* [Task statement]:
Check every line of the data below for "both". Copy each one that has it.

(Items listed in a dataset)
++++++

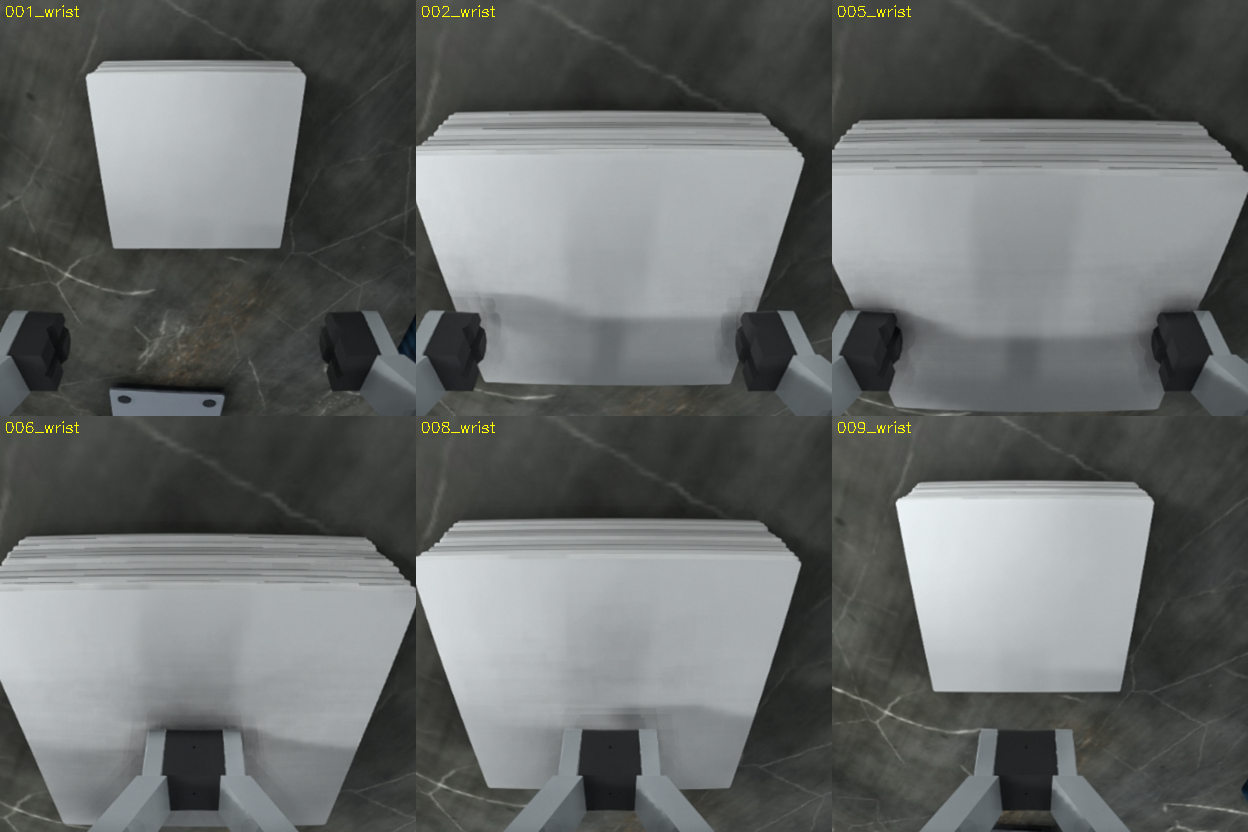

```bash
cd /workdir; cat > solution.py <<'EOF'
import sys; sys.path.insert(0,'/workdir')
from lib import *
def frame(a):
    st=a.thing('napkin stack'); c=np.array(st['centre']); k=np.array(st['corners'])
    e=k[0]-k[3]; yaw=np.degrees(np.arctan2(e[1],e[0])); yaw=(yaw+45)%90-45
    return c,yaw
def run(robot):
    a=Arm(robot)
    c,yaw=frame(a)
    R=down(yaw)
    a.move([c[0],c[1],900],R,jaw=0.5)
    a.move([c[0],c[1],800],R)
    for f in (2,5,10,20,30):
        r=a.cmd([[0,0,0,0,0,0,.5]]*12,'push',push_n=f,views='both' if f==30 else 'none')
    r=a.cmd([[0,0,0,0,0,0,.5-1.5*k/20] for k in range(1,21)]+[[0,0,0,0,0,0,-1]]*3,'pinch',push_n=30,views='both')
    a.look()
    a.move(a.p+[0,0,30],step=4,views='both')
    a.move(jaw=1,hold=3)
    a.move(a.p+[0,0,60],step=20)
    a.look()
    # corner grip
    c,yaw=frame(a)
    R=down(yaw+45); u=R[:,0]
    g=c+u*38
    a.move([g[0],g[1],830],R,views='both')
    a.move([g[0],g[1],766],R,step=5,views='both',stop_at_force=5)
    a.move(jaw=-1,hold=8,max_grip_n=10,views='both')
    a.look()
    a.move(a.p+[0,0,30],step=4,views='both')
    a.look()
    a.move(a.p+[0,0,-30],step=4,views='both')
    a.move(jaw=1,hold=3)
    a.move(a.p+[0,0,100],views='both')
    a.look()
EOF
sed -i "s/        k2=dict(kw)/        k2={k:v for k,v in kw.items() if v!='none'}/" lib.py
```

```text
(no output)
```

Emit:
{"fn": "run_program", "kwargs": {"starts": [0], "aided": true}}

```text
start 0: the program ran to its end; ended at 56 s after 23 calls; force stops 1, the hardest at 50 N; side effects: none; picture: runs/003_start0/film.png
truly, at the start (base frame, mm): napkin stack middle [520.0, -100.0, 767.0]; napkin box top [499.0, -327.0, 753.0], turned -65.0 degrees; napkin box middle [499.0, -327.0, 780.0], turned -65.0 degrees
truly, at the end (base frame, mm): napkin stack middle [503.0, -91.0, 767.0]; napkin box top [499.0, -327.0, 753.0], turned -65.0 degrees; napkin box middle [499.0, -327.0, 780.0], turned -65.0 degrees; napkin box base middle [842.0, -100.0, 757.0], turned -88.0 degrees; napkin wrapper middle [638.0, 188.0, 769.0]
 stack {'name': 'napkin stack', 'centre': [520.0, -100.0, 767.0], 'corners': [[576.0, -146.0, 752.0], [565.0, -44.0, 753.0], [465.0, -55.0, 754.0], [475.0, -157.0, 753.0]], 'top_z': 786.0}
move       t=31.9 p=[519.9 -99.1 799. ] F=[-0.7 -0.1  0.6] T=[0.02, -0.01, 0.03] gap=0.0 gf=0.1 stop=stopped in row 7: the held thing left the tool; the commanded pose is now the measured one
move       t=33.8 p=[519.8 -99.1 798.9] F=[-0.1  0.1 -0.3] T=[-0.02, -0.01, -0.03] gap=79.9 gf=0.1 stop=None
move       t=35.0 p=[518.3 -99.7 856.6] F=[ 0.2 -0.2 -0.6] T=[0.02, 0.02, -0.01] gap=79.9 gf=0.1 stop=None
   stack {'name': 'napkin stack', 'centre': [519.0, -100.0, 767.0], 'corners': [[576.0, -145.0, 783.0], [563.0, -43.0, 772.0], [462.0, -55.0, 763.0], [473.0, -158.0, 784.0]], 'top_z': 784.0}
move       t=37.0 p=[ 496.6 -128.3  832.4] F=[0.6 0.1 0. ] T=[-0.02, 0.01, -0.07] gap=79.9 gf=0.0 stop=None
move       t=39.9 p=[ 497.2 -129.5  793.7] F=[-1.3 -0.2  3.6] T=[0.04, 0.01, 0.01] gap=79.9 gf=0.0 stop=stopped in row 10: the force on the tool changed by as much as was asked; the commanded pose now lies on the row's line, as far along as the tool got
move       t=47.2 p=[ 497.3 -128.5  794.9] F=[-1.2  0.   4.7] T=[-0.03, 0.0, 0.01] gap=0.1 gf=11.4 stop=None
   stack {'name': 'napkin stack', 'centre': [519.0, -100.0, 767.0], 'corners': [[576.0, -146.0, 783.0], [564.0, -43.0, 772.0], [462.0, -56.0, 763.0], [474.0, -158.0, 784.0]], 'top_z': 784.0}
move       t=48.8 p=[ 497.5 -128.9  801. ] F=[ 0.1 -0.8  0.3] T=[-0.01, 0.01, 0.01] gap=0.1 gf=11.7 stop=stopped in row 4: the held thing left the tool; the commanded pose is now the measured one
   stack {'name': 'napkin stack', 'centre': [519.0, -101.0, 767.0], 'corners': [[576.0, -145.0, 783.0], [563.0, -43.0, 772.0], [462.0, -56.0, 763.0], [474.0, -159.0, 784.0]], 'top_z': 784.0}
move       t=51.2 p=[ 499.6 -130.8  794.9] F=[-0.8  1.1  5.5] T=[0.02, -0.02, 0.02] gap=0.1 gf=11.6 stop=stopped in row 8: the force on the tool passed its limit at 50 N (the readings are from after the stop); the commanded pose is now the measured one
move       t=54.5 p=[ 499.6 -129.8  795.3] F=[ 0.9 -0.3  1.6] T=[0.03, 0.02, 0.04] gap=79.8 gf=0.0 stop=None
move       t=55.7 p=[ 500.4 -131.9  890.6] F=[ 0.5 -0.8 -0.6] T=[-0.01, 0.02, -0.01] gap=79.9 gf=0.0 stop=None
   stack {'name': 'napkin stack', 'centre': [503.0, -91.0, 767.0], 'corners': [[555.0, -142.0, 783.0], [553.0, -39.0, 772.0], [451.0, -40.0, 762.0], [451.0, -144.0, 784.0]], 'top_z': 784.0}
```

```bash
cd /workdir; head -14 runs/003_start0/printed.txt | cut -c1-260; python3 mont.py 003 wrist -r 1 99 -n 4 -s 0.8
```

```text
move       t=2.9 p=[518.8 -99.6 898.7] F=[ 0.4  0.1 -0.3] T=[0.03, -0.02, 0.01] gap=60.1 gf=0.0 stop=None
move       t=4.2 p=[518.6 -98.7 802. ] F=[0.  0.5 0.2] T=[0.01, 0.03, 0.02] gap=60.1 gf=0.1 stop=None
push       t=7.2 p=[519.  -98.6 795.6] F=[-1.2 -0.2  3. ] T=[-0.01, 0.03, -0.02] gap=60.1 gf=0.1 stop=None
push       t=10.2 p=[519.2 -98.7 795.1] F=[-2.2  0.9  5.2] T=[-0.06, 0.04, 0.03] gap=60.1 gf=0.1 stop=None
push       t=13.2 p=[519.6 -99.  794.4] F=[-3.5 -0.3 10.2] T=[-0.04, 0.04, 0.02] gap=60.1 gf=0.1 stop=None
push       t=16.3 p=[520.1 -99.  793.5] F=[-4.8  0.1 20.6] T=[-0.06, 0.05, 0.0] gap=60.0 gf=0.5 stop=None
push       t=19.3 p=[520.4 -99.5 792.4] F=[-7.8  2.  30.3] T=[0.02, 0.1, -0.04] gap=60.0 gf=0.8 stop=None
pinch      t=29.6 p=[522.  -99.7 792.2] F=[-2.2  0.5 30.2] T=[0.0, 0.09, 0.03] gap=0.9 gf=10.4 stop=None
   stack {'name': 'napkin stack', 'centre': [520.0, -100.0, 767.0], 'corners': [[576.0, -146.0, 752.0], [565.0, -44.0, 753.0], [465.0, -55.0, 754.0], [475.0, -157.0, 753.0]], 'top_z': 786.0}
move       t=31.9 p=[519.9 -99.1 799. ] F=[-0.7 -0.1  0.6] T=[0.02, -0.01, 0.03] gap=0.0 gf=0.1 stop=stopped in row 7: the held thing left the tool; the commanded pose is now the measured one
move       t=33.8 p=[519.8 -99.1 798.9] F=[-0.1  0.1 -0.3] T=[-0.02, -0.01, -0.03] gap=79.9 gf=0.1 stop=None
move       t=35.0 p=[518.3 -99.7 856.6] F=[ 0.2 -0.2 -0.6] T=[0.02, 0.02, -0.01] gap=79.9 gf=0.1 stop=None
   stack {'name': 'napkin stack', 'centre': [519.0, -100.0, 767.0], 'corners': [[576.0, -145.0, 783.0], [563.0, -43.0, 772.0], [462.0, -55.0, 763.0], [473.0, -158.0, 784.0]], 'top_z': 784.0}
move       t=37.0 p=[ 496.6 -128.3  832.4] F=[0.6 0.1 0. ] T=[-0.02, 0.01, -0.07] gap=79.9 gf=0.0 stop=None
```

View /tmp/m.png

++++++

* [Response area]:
        r=a.cmd([[0,0,0,0,0,0,.5]]*12,'push',push_n=f,views='both' if f==30 else 'none')
    r=a.cmd([[0,0,0,0,0,0,.5-1.5*k/20] for k in range(1,21)]+[[0,0,0,0,0,0,-1]]*3,'pinch',push_n=30,views='both')
    a.move(a.p+[0,0,30],step=4,views='both')
    a.move([g[0],g[1],830],R,views='both')
    a.move([g[0],g[1],766],R,step=5,views='both',stop_at_force=5)
    a.move(jaw=-1,hold=8,max_grip_n=10,views='both')
    a.move(a.p+[0,0,30],step=4,views='both')
    a.move(a.p+[0,0,-30],step=4,views='both')
    a.move(a.p+[0,0,100],views='both')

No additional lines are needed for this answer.